Possessing cross-industry experience can bring multiple advantages to C-suite leadership, building up a leader’s strategic overview and thinking. At the same time, factoring gender disparities into cross-industry experience can also suggest the presence of barriers to advancement – from differential assessments for leadership potential to slower promotion rates and greater scrutiny on the path to leadership.

Data also reveals new career pathways, for women and men alike, with some differences. With longer work lives and career spans, in addition to increasing care loads, workers are facing careers that are more cyclical, marked by lateral moves, sector transitions and re-entry after breaks. Linkedin research shows that women, in fact, are 55.2% more likely to take career breaks than men and spend longer time away from work – on average, 19.6 months compared to 13.9 months.7 While men and women cite similar reasons for stepping back, women are far more likely to name full-time parenting as the driver, as Figure 2.8 shows. These breaks carry long-term economic costs: they shrink lifetime earnings, widen pension gaps and weaken economic security into retirement.

Care work sits at the centre of this challenge—but also presents economies around the world with an opportunity.
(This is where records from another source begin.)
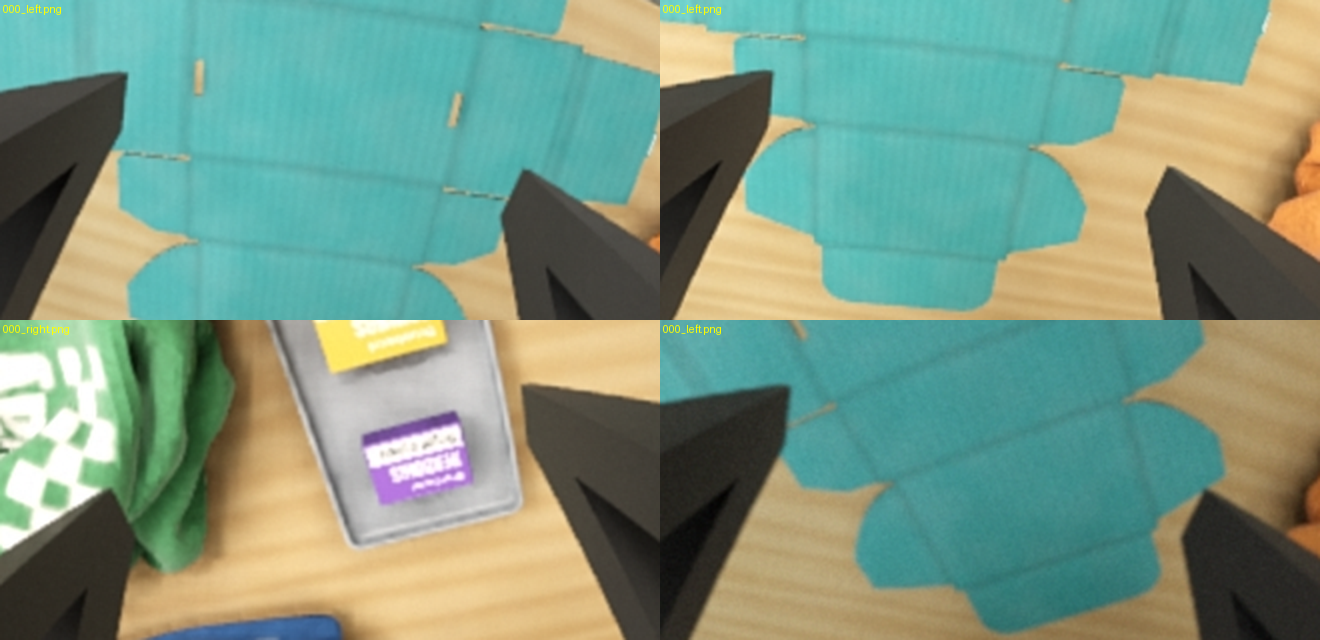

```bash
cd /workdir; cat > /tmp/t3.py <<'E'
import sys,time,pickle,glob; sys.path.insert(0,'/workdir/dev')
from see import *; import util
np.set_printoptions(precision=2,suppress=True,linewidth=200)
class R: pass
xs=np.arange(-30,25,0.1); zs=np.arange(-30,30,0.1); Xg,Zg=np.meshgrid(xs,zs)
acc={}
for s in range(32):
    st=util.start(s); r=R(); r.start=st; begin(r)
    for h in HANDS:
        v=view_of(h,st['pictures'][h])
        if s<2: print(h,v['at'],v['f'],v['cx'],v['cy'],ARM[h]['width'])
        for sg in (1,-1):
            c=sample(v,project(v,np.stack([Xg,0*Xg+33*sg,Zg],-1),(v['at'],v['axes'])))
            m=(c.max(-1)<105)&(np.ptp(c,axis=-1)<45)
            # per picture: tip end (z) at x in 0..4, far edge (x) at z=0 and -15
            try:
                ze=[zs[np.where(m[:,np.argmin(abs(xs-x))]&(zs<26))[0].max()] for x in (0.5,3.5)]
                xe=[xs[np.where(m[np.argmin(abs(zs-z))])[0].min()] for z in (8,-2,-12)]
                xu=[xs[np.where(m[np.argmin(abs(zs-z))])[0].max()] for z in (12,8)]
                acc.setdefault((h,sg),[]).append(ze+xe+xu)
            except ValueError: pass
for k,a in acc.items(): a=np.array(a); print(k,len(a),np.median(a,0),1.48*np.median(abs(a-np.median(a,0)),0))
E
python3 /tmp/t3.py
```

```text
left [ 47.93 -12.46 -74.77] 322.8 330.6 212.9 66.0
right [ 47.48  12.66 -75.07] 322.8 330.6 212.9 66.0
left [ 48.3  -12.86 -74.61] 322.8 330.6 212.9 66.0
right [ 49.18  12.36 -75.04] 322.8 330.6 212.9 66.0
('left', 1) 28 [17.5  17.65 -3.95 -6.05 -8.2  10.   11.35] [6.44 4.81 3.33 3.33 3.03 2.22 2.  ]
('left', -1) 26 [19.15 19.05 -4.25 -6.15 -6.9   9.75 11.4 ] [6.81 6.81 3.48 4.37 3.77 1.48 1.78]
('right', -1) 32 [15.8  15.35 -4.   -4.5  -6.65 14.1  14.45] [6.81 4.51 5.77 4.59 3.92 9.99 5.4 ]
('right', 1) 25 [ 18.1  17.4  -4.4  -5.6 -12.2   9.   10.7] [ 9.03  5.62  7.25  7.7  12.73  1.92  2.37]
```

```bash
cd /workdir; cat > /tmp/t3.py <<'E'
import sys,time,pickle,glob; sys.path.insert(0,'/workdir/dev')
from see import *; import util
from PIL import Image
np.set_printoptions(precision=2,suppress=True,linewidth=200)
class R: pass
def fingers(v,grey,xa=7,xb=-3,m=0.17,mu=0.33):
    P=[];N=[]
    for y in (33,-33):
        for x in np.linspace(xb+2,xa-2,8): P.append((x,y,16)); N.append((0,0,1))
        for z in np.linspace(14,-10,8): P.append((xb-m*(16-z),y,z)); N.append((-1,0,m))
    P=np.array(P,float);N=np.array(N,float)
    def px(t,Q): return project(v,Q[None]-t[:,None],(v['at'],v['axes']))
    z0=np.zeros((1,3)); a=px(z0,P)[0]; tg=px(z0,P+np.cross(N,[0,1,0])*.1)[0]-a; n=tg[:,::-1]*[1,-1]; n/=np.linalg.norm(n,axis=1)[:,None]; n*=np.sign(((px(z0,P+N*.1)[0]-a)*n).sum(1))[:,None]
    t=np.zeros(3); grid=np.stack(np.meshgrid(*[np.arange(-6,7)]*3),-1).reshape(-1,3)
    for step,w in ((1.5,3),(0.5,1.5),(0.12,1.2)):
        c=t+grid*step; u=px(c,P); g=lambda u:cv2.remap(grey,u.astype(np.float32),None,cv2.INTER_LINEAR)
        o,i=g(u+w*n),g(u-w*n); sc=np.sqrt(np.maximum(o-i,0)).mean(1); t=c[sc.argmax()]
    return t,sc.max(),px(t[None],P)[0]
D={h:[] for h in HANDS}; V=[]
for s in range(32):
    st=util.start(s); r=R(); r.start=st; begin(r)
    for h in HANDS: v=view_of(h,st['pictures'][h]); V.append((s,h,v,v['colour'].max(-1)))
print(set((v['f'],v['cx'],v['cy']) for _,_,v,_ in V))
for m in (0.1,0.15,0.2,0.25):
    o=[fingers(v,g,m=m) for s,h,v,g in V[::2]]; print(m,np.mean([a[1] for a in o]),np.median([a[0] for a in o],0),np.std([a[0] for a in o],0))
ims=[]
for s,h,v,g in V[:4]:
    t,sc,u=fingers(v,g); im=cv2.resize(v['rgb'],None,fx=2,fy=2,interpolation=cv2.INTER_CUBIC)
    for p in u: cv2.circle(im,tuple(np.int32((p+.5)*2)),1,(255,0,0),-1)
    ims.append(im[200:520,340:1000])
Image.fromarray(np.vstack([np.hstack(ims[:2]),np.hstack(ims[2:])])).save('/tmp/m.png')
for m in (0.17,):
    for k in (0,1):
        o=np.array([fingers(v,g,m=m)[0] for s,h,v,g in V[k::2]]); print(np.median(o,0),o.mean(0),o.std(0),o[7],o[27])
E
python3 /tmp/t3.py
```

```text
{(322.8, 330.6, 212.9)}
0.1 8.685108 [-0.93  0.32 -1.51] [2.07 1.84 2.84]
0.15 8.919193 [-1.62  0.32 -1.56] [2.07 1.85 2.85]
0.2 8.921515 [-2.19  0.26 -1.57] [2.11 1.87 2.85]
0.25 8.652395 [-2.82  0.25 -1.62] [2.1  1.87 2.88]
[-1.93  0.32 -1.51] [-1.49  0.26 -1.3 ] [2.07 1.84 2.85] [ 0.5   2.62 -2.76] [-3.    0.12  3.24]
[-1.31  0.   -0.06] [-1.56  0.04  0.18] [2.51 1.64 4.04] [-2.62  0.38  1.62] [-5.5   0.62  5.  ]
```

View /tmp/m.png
Contributing directly to nonlinear career trajectories are insufficient, inaccessible and unaffordable care services that force women to step off their career paths and into caring roles. The shortage of care professionals also contributes to this phenomenon, despite care being one of the few sectors resilient to automation.
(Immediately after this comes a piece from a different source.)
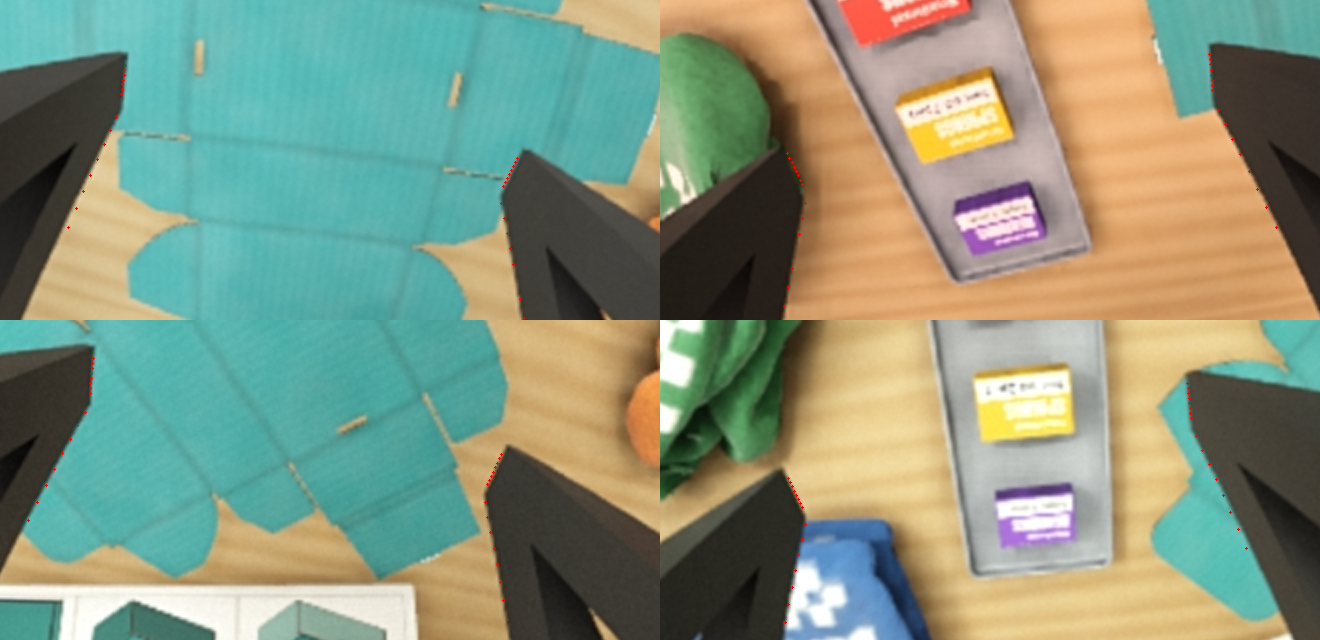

While AI and augmentation are expected to transform up to 60% of today’s jobs, care work is expected to remain human-centric.8 Globally, the care economy is worth at least over six times the value of the space economy.9 Yet governments and businesses remain slow to position care as a core pillar of workforce planning and economic productivity.

Age-group data shows that in 2025, women ages 16-28 hold 34.8% of leadership roles, while women ages 61-79 years represent just 18.6%. This suggests generational change is beginning, but not yet widespread or systemic. As the nature of work shifts – driven by demographic trends, economic restructuring and technological change – so must our understanding of what successful career paths look like in this new context.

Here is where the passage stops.